The researchers used a clever setup: a diamond anvil cell to compress water to extreme pressure while probing it with rapid X-ray pulses at the European XFEL. They compressed and relaxed the sample over more than 1,000 cycles, tracking structural changes every microsecond. The X-ray diffraction patterns showed a transition from a high-density ice state to a denser, previously unseen arrangement of water molecules. Once formed, the new phase remained solid even after the pressure decreased and the temperature returned to normal. This is unusual because most exotic ice phases collapse or revert when pressure is removed.

Why this matters for materials science

Ice XXI challenges our understanding of how water behaves. Materials that can switch phases or remain stable under normal conditions after extreme treatment are very valuable in materials science. This ice form may help scientists design new high-density solids, storage media, or unique molecular frameworks.
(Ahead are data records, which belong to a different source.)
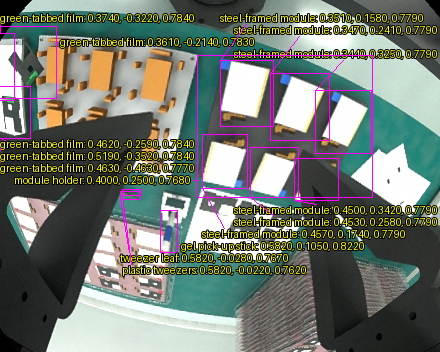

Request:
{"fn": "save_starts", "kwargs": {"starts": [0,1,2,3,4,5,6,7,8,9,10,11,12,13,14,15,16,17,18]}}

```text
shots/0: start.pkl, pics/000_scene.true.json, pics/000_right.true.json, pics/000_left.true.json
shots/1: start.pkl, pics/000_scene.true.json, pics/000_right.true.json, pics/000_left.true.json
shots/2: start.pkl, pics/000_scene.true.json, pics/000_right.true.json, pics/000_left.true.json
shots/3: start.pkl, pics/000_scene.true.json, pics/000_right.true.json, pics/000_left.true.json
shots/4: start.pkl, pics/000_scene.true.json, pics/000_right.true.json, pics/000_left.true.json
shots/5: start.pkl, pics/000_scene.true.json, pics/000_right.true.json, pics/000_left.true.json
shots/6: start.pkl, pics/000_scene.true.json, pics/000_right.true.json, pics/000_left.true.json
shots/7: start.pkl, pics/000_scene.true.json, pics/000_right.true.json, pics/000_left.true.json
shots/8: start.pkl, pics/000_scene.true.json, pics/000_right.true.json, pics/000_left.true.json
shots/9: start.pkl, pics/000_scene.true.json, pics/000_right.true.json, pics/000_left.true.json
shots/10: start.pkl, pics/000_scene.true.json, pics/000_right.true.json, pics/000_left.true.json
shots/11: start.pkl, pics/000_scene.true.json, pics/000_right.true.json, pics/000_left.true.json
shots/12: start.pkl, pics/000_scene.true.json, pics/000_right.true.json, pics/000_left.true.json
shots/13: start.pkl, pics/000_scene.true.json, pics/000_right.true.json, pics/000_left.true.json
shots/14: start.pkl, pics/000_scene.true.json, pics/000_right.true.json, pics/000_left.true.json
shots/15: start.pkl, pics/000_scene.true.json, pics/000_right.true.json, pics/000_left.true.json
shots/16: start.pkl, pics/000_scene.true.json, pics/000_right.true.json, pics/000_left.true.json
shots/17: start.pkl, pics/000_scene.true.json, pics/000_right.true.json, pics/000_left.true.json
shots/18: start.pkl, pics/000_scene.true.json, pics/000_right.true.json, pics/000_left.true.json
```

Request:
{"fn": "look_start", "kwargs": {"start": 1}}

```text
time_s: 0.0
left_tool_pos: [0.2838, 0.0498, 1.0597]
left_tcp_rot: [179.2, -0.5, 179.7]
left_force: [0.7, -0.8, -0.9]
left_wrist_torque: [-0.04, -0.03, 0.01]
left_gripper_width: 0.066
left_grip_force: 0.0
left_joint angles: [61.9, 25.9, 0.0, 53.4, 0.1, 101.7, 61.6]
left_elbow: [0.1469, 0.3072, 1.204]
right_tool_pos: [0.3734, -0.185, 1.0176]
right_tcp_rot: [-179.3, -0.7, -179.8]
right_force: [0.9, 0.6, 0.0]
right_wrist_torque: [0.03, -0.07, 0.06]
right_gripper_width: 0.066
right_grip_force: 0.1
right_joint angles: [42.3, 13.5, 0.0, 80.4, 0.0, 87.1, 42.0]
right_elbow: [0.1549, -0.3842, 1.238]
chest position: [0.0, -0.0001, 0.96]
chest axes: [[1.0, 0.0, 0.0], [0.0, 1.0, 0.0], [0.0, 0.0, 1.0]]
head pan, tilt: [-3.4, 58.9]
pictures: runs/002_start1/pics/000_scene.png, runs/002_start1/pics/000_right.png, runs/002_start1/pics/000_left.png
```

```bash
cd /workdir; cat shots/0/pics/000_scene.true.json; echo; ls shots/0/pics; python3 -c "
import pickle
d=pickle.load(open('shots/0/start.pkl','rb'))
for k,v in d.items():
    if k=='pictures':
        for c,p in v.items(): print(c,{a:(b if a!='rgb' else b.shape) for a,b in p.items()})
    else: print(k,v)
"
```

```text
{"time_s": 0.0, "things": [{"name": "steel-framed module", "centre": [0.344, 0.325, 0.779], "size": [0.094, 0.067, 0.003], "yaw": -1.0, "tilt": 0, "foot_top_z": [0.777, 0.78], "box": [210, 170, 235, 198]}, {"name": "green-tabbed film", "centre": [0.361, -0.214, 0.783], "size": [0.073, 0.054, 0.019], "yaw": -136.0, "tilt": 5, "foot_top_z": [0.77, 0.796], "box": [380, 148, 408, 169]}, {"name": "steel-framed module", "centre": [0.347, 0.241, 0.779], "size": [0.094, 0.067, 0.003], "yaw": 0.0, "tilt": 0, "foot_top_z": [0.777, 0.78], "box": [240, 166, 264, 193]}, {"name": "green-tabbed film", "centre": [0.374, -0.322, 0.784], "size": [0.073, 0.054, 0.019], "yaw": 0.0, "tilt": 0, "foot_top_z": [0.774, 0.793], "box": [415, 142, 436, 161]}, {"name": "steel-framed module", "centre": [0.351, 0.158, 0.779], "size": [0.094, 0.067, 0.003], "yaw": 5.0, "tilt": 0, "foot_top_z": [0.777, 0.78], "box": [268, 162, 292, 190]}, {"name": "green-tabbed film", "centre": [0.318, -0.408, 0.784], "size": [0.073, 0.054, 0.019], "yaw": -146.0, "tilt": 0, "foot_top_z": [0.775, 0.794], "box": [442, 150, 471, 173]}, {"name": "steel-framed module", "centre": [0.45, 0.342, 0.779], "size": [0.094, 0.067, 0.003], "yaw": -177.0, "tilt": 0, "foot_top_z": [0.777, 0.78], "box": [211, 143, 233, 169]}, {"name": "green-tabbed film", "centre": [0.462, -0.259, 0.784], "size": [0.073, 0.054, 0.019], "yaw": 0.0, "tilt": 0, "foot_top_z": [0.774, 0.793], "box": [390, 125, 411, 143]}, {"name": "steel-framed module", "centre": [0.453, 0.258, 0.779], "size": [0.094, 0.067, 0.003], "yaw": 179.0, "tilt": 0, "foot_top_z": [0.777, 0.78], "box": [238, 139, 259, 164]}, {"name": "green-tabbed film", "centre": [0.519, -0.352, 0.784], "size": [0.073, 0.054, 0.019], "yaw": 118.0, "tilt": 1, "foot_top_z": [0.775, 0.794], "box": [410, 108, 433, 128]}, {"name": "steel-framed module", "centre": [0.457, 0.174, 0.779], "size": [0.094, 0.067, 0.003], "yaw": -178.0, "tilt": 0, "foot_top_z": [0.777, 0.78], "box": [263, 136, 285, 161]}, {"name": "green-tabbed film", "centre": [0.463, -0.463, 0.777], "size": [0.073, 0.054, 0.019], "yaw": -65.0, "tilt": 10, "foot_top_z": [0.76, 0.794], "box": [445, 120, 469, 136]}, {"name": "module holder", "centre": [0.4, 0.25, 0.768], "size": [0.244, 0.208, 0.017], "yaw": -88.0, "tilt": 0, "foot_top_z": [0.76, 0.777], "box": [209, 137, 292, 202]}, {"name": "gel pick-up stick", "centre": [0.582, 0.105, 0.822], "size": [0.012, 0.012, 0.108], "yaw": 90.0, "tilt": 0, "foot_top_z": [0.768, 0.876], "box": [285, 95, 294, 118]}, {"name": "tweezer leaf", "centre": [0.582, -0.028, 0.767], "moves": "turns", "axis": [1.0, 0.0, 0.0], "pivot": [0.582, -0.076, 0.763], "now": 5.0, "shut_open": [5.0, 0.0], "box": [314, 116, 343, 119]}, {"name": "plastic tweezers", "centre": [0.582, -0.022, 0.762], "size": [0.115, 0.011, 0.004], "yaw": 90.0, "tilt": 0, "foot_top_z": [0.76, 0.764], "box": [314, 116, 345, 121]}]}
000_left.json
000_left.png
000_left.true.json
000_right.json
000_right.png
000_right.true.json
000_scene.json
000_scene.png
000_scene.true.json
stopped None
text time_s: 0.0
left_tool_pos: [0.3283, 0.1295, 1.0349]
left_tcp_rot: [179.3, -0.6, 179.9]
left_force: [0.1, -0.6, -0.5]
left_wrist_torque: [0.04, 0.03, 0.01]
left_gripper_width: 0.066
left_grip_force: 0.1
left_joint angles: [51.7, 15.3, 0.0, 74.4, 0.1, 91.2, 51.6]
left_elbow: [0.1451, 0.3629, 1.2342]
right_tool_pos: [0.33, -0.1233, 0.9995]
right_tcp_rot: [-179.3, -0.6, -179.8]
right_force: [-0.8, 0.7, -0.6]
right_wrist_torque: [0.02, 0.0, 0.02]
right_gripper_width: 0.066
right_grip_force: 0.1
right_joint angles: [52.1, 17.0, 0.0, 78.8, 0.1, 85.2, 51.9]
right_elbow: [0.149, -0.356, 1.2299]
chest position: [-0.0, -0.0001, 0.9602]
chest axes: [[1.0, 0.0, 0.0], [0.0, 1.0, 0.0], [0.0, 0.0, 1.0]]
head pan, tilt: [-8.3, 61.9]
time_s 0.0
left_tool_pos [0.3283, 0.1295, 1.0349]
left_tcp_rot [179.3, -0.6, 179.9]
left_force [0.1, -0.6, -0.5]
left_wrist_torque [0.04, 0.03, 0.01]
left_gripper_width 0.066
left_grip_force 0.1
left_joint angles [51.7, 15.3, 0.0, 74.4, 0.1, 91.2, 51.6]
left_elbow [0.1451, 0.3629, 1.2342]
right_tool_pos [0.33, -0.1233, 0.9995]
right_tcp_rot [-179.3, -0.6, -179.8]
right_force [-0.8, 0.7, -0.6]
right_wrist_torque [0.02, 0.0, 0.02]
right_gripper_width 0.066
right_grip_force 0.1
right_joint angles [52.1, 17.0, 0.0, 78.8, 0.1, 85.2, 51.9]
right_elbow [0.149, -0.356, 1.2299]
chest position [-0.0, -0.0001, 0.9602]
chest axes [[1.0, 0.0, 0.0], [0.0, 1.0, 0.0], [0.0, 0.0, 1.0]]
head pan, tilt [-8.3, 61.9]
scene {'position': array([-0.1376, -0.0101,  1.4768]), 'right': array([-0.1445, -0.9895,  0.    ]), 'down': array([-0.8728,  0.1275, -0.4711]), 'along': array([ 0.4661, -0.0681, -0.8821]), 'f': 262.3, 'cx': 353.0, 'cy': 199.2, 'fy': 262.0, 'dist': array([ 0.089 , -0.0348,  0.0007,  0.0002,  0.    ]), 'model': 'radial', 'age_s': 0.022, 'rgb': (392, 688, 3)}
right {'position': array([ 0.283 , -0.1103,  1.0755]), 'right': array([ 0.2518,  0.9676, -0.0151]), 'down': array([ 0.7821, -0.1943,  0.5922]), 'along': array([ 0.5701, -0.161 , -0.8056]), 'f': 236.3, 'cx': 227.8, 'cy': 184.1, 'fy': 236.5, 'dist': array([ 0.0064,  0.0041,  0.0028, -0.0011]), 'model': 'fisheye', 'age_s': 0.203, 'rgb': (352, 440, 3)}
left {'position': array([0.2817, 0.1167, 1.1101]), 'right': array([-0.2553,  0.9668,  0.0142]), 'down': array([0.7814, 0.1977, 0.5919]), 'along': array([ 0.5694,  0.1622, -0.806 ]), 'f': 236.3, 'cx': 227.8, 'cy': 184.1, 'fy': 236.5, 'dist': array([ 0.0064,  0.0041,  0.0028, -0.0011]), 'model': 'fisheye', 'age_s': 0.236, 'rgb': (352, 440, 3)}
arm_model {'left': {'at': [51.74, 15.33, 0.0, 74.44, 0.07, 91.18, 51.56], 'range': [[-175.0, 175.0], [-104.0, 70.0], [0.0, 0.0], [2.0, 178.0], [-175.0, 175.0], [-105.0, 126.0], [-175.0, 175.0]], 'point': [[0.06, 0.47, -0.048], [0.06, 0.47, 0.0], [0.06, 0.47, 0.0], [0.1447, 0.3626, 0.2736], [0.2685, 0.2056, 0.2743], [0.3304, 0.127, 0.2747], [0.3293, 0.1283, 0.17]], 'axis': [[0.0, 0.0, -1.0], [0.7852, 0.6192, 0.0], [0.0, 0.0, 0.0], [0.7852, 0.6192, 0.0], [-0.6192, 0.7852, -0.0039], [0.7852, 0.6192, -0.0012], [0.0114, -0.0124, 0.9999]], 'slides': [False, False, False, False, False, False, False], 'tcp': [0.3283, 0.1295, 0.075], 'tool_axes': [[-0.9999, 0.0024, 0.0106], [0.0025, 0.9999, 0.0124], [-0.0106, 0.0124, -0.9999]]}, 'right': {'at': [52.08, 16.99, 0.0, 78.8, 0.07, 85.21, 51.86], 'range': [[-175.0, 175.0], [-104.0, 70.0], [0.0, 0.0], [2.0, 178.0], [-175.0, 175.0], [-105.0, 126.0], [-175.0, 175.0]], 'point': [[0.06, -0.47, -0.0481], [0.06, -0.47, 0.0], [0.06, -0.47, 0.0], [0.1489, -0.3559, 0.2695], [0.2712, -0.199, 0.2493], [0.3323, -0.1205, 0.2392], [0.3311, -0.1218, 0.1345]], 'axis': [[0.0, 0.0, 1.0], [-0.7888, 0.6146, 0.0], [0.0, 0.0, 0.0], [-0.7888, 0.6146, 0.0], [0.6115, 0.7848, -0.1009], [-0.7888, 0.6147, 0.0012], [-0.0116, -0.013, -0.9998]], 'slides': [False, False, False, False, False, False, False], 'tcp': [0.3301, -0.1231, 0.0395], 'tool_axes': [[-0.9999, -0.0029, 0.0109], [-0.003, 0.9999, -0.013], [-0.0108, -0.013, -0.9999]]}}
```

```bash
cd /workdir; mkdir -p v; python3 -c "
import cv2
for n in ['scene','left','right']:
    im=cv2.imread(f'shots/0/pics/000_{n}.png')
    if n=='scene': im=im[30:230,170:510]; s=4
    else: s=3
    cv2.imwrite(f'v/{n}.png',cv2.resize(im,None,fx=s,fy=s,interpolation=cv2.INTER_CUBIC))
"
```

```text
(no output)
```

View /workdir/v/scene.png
It shows that hidden phases may exist in simple substances like water when subjected to conditions far beyond the ordinary.
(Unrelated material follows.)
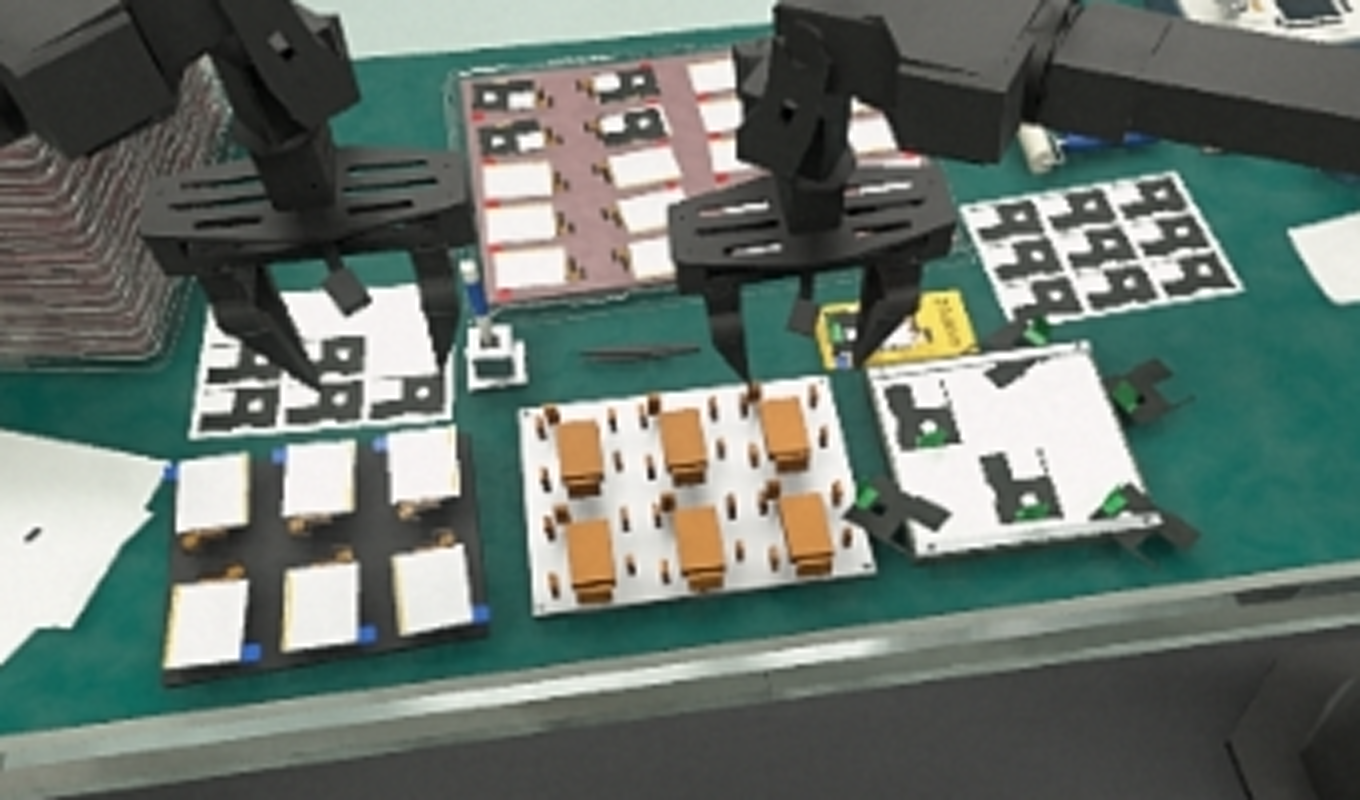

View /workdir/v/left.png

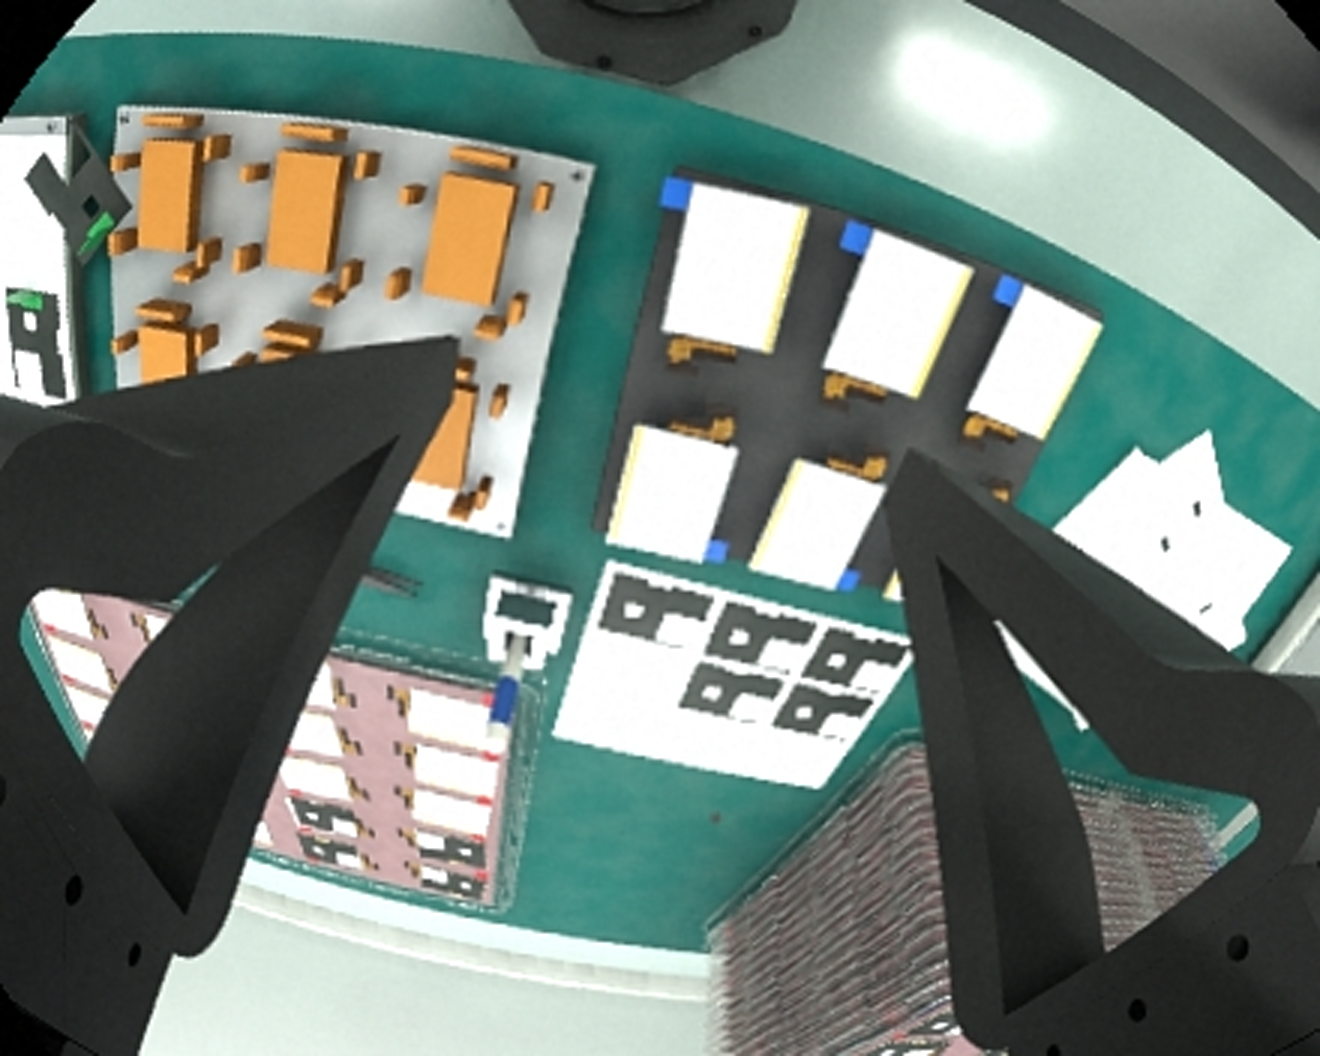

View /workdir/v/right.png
Implications for planetary science

Beyond Earth, this discovery could change how we view icy bodies in the solar system and beyond. Moons like Europa, Ganymede, or Enceladus have layers of high-pressure ice beneath their surfaces. The existence of metastable phases like Ice XXI suggests that exotic ice structures might survive during planetary resurfacing or impact processes and could affect geological or thermal behavior. For ice-rich exoplanets, this phase may occur naturally and influence the planet’s structure or magnetic properties.

what remains unknown

Despite this breakthrough, many questions remain:

  • Can Ice XXI form naturally, or does it need the controlled cycles used in the lab?
  • How stable is it over long periods and in varying environments?
  • What is the exact molecular structure (the X-ray data show a new lattice, but details are still being refined)?
  • Are there more undiscovered ice phases at even lower pressure or higher temperature? The research suggests that water’s phase map is richer than previously thought.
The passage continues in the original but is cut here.